The Ongoing Battle That Our Veterans Face

A car backfires outside your apartment, and you bolt out of bed. Suddenly, you’re back in Iraq surrounded by the bodies. Some are enemies, others are friends.

You bring yourself back, pacing your bedroom as your chest becomes clenched so tight that you think you might suffocate. Your wife sits helpless in bed because she knows she can’t control you when you’re like this.

After a few hours you start to feel lucid, but the anxiety and depression don’t dissipate. So maybe you grab a bottle of whiskey to calm yourself down. Or maybe you reach for some pills so you can get back to sleep.

But even when sleep comes, it’s filled with unspeakable terrors.

You wake up the next morning drained, exhausted, and still dazed from the substances you took. Your wife begs you to get help, but you’re a veteran — you’re supposed to be strong. And strong people don’t need to see counselors or get prescriptions.

But deep down, you’re not sure you’ll ever escape this nightmare you’re living in.

This is the reality for far too many veterans when they return home. In fact, some veterans don’t even have a home to return to because while they were deployed their friends and family moved on with their lives.

In honor of Veteran’s Day, we want to recognize the noble sacrifices veterans have made by highlighting the mental challenges they face once they come back.

Veterans’ Troubling Suicide Rates

Suicide is the 10th leading cause of death in the United States. It can affect anyone, but for veterans, the suicide rate is 1.5 times greater than it is for adults who never served in the military.

That gap is even higher for females — the suicide rate for female veterans is 1.8 times greater than the rate for non-veteran women.

Veterans account for nearly 1 in 5 of all suicides, even though veterans make up only 8.5% of the population. In fact, between veterans, active-duty servicemembers, and members of the National Guard and Reserve, there are 20 suicides every day.

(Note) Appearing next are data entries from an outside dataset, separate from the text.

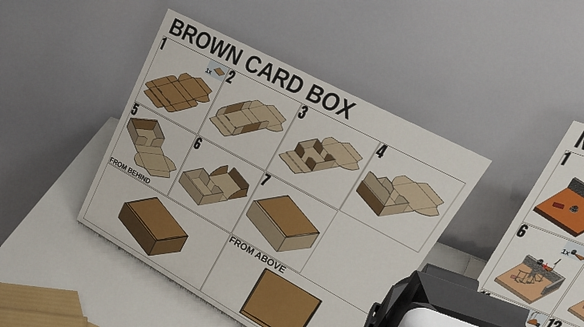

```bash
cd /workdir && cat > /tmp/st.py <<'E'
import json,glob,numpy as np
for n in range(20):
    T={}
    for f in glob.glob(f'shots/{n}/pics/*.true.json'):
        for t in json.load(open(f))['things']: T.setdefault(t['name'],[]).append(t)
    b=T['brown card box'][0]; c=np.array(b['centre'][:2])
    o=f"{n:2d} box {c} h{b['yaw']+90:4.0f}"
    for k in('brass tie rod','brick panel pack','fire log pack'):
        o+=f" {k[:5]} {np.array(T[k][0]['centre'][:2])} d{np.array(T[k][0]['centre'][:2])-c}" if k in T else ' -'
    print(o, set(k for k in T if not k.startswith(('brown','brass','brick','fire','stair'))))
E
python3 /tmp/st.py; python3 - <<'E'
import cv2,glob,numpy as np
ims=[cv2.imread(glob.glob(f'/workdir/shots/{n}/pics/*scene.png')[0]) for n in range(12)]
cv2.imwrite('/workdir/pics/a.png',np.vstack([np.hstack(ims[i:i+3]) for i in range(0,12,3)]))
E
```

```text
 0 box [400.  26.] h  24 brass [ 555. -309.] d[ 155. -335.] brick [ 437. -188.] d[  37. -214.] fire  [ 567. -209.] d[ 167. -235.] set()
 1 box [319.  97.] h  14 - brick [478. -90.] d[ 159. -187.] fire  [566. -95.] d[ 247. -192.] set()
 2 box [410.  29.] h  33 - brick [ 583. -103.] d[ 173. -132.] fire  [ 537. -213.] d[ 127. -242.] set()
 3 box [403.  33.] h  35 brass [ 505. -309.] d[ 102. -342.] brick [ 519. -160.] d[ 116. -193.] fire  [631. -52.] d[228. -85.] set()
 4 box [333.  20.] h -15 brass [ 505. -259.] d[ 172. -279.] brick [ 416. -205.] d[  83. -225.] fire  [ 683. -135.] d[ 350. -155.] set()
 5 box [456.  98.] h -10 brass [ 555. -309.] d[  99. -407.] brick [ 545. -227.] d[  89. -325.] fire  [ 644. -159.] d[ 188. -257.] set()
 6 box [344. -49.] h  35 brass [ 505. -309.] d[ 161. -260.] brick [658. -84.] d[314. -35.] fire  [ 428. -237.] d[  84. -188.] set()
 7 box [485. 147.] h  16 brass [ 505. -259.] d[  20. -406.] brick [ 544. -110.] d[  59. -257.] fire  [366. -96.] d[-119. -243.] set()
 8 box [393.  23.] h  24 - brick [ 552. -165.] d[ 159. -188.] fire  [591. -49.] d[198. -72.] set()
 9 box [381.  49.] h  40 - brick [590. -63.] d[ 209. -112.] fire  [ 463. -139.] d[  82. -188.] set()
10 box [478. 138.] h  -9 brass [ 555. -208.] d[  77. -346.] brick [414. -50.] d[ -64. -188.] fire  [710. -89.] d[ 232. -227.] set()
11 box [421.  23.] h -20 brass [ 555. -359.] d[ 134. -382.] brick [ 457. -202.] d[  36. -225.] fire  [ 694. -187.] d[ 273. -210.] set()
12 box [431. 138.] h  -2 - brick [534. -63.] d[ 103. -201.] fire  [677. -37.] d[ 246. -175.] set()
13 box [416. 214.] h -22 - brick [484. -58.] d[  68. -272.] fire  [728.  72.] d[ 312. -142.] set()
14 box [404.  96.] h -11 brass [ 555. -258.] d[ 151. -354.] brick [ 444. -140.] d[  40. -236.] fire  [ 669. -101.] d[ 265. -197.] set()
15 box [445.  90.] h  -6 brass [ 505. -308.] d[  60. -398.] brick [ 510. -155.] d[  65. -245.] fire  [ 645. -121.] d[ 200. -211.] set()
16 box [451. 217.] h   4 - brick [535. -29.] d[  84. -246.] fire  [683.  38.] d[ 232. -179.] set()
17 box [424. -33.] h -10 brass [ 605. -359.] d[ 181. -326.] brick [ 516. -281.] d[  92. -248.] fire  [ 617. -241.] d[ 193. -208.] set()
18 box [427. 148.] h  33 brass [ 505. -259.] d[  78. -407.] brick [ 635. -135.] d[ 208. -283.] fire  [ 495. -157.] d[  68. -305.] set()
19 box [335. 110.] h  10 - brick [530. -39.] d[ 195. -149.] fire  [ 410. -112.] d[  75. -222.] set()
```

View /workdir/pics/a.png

So why are veterans at a much higher risk for suicide than the average citizen?

Mental Health Issues in the Military

Approximately 18.5% of service members returning from Iraq or Afghanistan have post-traumatic stress disorder (PTSD) or depression, and 19.5% report experiencing a traumatic brain injury (TBI) during deployment. These three disorders can all cause major behavioral changes, which is something a mental health professional can help counsel veterans through.

But sadly, accessing qualified mental health practitioners is something most veterans struggle with. While only about 50% of returning service members who need mental health treatment will seek it — a sobering statistic on its own — only slightly more than half of those who receive treatment will receive adequate care.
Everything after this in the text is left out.